When Des Parois went to the doctors they told her it looked like melanoma, a type of skin cancer. They are like moles, but more painful with cancer cells in them. She had two of them.
“They told me I would have to get surgery to remove them,” Des Parois said. “When they were cutting into my scalp there was just a lot of noises, and it was nasty when the skin was popping.”
Des Parois had her friend Josh, mom, and sister to get through it. Her other sisters didn’t know about it, but her main family knew and her mom was in the surgery room with her when they were removing it.
“Don’t be scared,” Des Parois said. “It’s not that bad it’s just if you have it on your head it’s going to be scary because you think the doctors are going to cut into your brain, but they don’t. Instead they cut on the scalp, digging really deep into your head, but not in your brain.”
The doctors don’t know if Des Parois is fully cleared. She has to wait another five months to until she finds out.
Biology teacher Fabiola Escalon also made her cancer discovery, finding it by accident.
In 2011, Escalon was putting her daughter to bed when she had the urge to cough.

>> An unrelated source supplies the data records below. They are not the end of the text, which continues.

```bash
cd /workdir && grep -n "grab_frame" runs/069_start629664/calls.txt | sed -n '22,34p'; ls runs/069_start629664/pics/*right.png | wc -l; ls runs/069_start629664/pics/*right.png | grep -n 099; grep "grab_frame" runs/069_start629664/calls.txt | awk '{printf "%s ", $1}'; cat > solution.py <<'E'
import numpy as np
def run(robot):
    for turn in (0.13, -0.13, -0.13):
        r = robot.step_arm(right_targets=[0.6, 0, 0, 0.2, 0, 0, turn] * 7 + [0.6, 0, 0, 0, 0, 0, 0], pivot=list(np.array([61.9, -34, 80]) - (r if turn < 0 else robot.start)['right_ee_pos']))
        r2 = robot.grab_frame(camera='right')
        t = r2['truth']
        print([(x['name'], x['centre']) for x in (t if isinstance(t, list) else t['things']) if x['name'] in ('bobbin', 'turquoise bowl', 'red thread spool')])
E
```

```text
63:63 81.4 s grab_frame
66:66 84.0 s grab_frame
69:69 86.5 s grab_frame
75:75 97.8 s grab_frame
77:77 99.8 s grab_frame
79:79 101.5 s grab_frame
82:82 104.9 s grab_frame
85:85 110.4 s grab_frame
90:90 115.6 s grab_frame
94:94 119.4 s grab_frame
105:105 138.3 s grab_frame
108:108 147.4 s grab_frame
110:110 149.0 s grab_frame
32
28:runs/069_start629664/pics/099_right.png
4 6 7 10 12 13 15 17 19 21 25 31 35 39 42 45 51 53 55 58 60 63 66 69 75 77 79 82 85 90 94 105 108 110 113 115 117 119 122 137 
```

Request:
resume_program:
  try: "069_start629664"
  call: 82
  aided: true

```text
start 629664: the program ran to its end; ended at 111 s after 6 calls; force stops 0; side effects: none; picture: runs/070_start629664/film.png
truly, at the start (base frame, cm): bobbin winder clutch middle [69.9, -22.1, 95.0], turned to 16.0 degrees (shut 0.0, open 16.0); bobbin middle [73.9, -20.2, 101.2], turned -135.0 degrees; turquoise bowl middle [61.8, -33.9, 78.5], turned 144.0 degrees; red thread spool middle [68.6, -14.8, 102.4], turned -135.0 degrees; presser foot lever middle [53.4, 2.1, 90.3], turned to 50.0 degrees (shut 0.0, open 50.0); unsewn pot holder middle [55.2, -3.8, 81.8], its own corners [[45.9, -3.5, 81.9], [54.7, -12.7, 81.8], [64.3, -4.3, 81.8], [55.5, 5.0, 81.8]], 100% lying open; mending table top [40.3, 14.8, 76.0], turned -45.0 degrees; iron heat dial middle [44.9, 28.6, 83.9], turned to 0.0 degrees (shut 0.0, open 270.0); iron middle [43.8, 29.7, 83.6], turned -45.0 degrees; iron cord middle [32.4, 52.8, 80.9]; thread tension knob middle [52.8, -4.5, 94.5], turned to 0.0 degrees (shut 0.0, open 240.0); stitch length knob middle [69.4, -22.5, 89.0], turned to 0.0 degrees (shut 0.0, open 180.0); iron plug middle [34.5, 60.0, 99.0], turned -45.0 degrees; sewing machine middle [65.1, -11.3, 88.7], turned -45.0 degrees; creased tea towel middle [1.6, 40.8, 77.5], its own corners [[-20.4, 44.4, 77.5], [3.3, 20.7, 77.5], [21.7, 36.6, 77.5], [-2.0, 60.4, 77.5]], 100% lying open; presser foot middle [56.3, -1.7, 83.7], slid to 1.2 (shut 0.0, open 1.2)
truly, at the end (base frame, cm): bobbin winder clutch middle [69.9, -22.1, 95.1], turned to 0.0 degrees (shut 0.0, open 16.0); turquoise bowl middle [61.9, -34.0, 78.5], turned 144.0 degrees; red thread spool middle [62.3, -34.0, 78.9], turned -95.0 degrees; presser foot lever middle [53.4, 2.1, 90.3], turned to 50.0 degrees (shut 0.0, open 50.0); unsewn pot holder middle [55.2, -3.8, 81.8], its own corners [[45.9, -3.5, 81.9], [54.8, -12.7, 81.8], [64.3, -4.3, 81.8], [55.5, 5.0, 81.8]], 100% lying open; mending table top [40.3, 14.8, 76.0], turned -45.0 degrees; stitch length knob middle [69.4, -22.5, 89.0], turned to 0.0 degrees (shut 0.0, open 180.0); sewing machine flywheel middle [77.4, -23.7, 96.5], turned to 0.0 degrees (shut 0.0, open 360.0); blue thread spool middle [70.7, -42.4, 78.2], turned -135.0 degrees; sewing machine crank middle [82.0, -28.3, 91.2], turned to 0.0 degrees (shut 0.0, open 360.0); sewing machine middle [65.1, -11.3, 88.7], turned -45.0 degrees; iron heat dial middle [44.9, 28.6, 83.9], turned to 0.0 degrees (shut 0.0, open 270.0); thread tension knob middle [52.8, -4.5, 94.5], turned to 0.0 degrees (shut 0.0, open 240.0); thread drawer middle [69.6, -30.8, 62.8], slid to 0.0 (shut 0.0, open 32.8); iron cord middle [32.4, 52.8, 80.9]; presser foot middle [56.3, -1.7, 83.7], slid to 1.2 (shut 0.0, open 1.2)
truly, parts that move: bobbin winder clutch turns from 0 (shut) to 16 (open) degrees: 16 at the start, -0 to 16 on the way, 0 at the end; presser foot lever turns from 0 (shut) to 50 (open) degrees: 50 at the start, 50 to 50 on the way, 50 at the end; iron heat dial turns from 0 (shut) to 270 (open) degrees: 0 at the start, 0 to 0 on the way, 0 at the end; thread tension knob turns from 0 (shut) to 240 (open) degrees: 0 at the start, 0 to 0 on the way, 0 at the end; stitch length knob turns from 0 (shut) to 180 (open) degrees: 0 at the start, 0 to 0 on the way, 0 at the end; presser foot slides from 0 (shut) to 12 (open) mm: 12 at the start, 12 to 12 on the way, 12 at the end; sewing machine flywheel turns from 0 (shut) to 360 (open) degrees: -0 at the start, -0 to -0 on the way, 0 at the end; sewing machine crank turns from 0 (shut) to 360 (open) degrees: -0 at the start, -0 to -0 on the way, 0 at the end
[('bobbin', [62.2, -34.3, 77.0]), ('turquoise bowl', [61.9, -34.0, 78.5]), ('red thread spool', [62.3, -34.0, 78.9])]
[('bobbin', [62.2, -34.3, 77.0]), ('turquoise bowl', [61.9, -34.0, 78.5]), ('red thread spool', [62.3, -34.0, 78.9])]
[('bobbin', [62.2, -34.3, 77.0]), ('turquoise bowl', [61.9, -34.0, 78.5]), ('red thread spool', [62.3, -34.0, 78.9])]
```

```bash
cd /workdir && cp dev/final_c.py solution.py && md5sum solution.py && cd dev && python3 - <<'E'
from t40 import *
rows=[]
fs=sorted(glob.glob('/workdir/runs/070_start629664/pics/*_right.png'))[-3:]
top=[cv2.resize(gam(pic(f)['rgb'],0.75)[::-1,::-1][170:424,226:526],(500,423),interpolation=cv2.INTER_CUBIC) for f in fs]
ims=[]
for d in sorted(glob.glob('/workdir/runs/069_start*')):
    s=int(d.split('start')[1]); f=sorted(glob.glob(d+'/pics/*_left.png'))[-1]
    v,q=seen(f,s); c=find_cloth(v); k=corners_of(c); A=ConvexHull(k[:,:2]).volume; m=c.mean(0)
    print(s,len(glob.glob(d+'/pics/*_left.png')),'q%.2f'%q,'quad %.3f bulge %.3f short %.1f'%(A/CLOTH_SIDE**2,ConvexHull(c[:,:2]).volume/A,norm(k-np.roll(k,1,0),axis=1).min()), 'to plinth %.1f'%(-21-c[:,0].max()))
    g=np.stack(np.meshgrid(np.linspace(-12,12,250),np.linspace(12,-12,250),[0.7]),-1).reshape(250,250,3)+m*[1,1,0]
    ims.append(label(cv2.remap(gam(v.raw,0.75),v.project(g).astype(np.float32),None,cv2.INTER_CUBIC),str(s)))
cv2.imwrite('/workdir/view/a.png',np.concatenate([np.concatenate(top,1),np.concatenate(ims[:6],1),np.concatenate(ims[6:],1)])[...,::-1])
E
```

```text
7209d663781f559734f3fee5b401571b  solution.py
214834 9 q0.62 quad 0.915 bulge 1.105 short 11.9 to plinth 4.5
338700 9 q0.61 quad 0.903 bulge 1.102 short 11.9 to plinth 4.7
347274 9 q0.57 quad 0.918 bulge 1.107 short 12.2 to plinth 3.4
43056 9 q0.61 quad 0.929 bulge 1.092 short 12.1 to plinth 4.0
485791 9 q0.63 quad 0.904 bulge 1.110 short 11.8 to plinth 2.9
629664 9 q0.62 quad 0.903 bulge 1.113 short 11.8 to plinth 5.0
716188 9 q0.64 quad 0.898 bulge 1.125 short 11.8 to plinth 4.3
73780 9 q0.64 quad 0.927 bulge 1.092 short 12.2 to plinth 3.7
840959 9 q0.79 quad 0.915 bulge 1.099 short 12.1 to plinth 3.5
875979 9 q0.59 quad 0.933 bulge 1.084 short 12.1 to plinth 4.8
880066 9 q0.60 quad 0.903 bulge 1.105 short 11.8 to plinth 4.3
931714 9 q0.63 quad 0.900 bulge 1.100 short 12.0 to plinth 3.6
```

Trying to keep herself from waking the sleeping child, she put her hand on her chest and made a startling discovery.
“I put my hand to my chest trying to keep myself from being loud while coughing, I put a lot of pressure on my hand and I felt a lump, like a little rock, something hard,” Escalon said.
Escalon made a doctor’s appointment, but was dismayed with the lack of information and help.
But the doctor’s office wouldn’t give her the official results without the doctor viewing them. Escalon called day after day, even going to the hospital where her mammogram was done to pick up the results. She Googled the results and found it said ‘cancer, very high potential.’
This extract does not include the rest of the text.